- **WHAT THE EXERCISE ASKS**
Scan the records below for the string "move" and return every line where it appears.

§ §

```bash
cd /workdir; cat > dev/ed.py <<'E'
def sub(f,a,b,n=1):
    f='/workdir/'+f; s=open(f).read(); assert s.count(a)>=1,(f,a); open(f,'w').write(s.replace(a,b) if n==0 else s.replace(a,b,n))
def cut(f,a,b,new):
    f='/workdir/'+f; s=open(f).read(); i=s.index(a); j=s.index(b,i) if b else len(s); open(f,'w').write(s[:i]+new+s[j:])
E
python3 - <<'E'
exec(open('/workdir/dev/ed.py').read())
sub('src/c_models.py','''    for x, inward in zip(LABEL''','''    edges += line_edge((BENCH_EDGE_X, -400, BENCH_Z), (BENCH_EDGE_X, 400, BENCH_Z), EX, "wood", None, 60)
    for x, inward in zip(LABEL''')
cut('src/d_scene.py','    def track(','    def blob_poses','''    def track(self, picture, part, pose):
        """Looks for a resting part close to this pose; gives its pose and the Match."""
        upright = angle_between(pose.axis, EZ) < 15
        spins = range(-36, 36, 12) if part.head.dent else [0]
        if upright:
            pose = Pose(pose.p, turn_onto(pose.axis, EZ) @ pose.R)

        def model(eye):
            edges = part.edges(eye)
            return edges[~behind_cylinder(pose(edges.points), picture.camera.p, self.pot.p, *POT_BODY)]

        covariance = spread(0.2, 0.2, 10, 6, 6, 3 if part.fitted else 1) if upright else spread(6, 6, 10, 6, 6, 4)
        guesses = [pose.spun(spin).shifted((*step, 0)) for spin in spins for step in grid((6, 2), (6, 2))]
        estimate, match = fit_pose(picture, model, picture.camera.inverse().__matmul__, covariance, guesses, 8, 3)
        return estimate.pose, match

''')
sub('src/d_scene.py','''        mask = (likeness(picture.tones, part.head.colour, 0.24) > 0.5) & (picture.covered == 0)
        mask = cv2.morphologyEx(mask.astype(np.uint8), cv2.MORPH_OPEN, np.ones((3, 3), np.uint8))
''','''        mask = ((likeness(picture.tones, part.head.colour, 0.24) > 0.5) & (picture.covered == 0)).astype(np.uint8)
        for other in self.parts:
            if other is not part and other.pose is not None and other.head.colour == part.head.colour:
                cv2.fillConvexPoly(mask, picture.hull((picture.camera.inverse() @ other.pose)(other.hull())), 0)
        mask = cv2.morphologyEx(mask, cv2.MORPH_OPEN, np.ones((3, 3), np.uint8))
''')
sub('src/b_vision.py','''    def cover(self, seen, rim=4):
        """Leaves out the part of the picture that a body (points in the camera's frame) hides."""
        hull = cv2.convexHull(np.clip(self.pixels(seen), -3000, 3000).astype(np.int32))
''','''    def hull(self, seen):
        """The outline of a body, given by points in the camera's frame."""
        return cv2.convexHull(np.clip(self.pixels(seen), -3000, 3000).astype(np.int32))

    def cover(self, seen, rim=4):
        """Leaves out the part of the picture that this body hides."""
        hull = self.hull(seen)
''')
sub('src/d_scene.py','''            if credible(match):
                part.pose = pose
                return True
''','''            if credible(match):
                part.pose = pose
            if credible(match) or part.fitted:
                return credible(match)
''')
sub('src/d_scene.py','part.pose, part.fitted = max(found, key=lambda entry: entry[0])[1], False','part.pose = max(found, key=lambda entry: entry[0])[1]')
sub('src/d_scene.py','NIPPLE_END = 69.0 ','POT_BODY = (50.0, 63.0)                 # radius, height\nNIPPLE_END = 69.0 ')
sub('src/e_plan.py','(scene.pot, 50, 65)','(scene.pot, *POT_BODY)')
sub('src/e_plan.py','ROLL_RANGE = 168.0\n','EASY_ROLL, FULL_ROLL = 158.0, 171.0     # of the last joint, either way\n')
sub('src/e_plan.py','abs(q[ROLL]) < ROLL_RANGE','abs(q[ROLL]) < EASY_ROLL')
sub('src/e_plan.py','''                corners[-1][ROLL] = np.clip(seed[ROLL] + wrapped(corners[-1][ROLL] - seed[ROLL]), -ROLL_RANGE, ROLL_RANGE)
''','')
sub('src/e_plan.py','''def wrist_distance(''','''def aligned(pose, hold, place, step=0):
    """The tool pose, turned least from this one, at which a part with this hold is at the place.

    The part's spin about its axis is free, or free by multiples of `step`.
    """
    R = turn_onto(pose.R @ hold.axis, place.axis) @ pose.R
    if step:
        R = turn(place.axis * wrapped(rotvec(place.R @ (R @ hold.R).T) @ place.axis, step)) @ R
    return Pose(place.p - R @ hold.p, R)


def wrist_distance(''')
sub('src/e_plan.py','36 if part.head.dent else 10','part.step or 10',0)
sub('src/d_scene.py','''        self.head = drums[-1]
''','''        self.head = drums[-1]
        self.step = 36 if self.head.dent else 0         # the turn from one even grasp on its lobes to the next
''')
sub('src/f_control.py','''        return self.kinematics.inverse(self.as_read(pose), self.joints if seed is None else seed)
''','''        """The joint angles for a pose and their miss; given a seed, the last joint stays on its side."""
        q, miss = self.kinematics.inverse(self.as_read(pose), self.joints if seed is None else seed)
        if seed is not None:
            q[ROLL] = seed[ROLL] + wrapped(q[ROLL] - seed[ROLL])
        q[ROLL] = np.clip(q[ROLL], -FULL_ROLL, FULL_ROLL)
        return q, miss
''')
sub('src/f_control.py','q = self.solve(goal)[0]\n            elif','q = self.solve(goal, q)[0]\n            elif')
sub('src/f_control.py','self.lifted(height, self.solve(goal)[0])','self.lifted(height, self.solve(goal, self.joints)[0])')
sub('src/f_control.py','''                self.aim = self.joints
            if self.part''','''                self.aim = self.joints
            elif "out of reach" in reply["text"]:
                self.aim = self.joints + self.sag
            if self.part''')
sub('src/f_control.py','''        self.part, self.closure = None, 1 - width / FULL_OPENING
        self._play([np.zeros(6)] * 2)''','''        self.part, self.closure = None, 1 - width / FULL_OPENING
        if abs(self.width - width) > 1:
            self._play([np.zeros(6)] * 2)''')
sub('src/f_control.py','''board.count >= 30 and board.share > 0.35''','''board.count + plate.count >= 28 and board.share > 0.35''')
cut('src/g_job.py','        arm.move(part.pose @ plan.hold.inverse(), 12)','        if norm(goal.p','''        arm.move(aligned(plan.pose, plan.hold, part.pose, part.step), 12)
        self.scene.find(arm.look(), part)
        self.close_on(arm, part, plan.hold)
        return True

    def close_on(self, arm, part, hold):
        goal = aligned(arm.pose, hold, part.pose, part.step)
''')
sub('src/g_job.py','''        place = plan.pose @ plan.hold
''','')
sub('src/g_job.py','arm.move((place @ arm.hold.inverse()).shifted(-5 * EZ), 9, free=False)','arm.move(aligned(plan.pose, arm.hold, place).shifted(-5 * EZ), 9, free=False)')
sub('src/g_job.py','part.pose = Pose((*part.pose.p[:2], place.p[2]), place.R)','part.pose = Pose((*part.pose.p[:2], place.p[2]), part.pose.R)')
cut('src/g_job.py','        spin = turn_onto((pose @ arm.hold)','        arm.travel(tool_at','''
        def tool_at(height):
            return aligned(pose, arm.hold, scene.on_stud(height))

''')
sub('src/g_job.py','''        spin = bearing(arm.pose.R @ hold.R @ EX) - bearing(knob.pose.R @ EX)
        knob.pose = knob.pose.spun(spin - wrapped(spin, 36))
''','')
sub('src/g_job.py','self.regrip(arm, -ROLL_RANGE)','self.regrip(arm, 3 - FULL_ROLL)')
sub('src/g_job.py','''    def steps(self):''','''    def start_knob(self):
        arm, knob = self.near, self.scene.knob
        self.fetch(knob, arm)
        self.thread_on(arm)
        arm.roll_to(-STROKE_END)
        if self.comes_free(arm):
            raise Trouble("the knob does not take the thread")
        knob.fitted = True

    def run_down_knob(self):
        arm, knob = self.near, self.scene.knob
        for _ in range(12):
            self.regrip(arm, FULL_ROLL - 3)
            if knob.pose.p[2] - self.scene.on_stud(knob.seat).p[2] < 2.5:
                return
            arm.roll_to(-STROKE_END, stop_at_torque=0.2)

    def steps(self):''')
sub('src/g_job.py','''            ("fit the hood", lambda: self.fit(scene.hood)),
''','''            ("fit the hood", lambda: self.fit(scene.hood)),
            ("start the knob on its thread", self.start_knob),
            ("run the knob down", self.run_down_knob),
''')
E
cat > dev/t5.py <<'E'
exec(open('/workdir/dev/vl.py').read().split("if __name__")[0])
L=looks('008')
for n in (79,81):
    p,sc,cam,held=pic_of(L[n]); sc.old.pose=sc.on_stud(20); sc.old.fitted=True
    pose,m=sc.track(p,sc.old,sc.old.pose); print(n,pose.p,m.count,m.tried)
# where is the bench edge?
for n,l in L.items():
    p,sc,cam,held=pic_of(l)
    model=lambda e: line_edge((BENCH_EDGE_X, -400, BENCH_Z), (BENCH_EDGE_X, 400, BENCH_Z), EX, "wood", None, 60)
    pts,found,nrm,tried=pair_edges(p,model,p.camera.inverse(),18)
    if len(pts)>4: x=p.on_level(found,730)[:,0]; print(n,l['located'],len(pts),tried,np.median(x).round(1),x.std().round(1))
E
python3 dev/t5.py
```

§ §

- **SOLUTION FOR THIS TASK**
cut('src/g_job.py','        arm.move(part.pose @ plan.hold.inverse(), 12)','        if norm(goal.p','''        arm.move(aligned(plan.pose, plan.hold, part.pose, part.step), 12)
sub('src/g_job.py','arm.move((place @ arm.hold.inverse()).shifted(-5 * EZ), 9, free=False)','arm.move(aligned(plan.pose, arm.hold, place).shifted(-5 * EZ), 9, free=False)')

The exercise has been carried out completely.